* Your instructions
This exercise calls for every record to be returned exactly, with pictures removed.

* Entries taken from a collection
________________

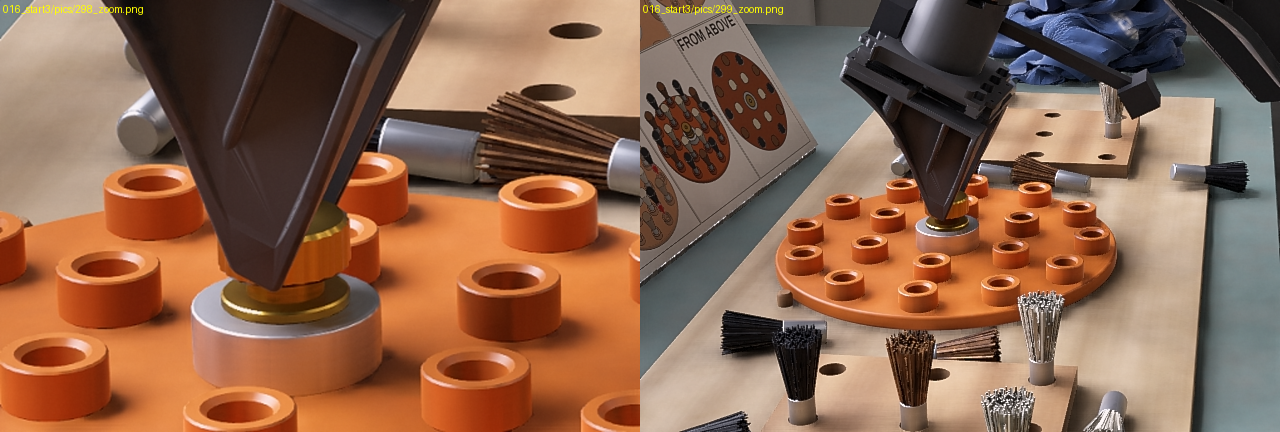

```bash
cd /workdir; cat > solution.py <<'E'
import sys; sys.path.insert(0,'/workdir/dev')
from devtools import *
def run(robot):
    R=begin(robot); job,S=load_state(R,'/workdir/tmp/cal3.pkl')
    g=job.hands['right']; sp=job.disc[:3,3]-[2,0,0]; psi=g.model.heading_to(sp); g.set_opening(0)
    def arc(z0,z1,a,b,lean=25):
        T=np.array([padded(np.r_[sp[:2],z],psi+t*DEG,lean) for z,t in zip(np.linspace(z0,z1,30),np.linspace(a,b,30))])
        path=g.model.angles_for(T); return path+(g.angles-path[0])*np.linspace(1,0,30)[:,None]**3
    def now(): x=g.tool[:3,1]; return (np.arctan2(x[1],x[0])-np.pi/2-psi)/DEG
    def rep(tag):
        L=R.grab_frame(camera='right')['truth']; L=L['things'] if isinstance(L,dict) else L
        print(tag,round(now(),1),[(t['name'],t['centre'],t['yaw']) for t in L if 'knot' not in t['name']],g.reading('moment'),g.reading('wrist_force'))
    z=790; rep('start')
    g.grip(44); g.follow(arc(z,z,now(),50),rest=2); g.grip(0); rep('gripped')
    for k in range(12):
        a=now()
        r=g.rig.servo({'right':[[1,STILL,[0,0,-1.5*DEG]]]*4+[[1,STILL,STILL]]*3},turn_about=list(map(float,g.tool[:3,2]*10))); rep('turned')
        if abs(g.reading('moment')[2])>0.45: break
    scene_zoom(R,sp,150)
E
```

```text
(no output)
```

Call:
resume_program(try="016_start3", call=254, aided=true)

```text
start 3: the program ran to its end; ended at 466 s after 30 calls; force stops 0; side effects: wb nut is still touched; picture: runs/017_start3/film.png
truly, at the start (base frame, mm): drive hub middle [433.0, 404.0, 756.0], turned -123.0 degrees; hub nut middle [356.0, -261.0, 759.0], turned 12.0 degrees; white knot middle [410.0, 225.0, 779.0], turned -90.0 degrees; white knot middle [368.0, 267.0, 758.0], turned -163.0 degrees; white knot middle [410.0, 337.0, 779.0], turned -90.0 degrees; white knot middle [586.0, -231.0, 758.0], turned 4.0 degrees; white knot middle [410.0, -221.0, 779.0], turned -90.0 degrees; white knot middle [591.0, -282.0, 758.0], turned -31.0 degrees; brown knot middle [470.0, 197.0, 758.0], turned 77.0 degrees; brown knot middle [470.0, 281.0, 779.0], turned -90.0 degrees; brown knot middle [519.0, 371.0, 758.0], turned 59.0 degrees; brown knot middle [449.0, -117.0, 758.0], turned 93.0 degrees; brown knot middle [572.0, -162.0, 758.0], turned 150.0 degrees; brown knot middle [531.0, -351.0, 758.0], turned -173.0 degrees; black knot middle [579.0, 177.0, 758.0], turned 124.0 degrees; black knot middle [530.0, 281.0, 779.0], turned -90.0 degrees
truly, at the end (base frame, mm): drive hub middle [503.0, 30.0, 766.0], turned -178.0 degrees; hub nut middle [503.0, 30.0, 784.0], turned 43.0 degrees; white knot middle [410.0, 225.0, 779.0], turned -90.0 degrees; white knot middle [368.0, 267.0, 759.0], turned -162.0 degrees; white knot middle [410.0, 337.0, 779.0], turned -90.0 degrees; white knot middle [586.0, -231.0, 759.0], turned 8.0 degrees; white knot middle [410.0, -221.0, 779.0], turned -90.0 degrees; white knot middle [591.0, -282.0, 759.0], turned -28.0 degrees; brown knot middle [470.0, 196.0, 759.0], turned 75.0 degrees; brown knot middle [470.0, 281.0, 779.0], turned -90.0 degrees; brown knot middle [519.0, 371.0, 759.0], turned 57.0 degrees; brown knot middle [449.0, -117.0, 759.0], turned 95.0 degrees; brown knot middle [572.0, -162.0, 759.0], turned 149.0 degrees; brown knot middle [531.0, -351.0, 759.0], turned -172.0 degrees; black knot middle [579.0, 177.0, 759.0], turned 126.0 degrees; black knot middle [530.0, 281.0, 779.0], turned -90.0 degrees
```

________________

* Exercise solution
```bash
cd /workdir; cat > solution.py <<'E'
import sys; sys.path.insert(0,'/workdir/dev')
from devtools import *
def run(robot):
    R=begin(robot); job,S=load_state(R,'/workdir/tmp/cal3.pkl')
    g=job.hands['right']; sp=job.disc[:3,3]-[2,0,0]; psi=g.model.heading_to(sp); g.set_opening(0)
    def arc(z0,z1,a,b,lean=25):
        T=np.array([padded(np.r_[sp[:2],z],psi+t*DEG,lean) for z,t in zip(np.linspace(z0,z1,30),np.linspace(a,b,30))])
        path=g.model.angles_for(T); return path+(g.angles-path[0])*np.linspace(1,0,30)[:,None]**3
    def now(): x=g.tool[:3,1]; return (np.arctan2(x[1],x[0])-np.pi/2-psi)/DEG
    def rep(tag):
        L=R.grab_frame(camera='right')['truth']; L=L['things'] if isinstance(L,dict) else L
        print(tag,round(now(),1),[(t['name'],t['centre'],t['yaw']) for t in L if 'knot' not in t['name']],g.reading('moment'),g.reading('wrist_force'))
    z=790; rep('start')
    g.grip(44); g.follow(arc(z,z,now(),50),rest=2); g.grip(0); rep('gripped')
    for k in range(12):
        a=now()
        r=g.rig.servo({'right':[[1,STILL,[0,0,-1.5*DEG]]]*4+[[1,STILL,STILL]]*3},turn_about=list(map(float,g.tool[:3,2]*10))); rep('turned')
        if abs(g.reading('moment')[2])>0.45: break
    scene_zoom(R,sp,150)
E
```

```text
(no output)
```

Call:
resume_program(try="016_start3", call=254, aided=true)

```text
start 3: the program ran to its end; ended at 466 s after 30 calls; force stops 0; side effects: wb nut is still touched; picture: runs/017_start3/film.png
truly, at the start (base frame, mm): drive hub middle [433.0, 404.0, 756.0], turned -123.0 degrees; hub nut middle [356.0, -261.0, 759.0], turned 12.0 degrees; white knot middle [410.0, 225.0, 779.0], turned -90.0 degrees; white knot middle [368.0, 267.0, 758.0], turned -163.0 degrees; white knot middle [410.0, 337.0, 779.0], turned -90.0 degrees; white knot middle [586.0, -231.0, 758.0], turned 4.0 degrees; white knot middle [410.0, -221.0, 779.0], turned -90.0 degrees; white knot middle [591.0, -282.0, 758.0], turned -31.0 degrees; brown knot middle [470.0, 197.0, 758.0], turned 77.0 degrees; brown knot middle [470.0, 281.0, 779.0], turned -90.0 degrees; brown knot middle [519.0, 371.0, 758.0], turned 59.0 degrees; brown knot middle [449.0, -117.0, 758.0], turned 93.0 degrees; brown knot middle [572.0, -162.0, 758.0], turned 150.0 degrees; brown knot middle [531.0, -351.0, 758.0], turned -173.0 degrees; black knot middle [579.0, 177.0, 758.0], turned 124.0 degrees; black knot middle [530.0, 281.0, 779.0], turned -90.0 degrees
truly, at the end (base frame, mm): drive hub middle [503.0, 30.0, 766.0], turned -178.0 degrees; hub nut middle [503.0, 30.0, 784.0], turned 43.0 degrees; white knot middle [410.0, 225.0, 779.0], turned -90.0 degrees; white knot middle [368.0, 267.0, 759.0], turned -162.0 degrees; white knot middle [410.0, 337.0, 779.0], turned -90.0 degrees; white knot middle [586.0, -231.0, 759.0], turned 8.0 degrees; white knot middle [410.0, -221.0, 779.0], turned -90.0 degrees; white knot middle [591.0, -282.0, 759.0], turned -28.0 degrees; brown knot middle [470.0, 196.0, 759.0], turned 75.0 degrees; brown knot middle [470.0, 281.0, 779.0], turned -90.0 degrees; brown knot middle [519.0, 371.0, 759.0], turned 57.0 degrees; brown knot middle [449.0, -117.0, 759.0], turned 95.0 degrees; brown knot middle [572.0, -162.0, 759.0], turned 149.0 degrees; brown knot middle [531.0, -351.0, 759.0], turned -172.0 degrees; black knot middle [579.0, 177.0, 759.0], turned 126.0 degrees; black knot middle [530.0, 281.0, 779.0], turned -90.0 degrees
```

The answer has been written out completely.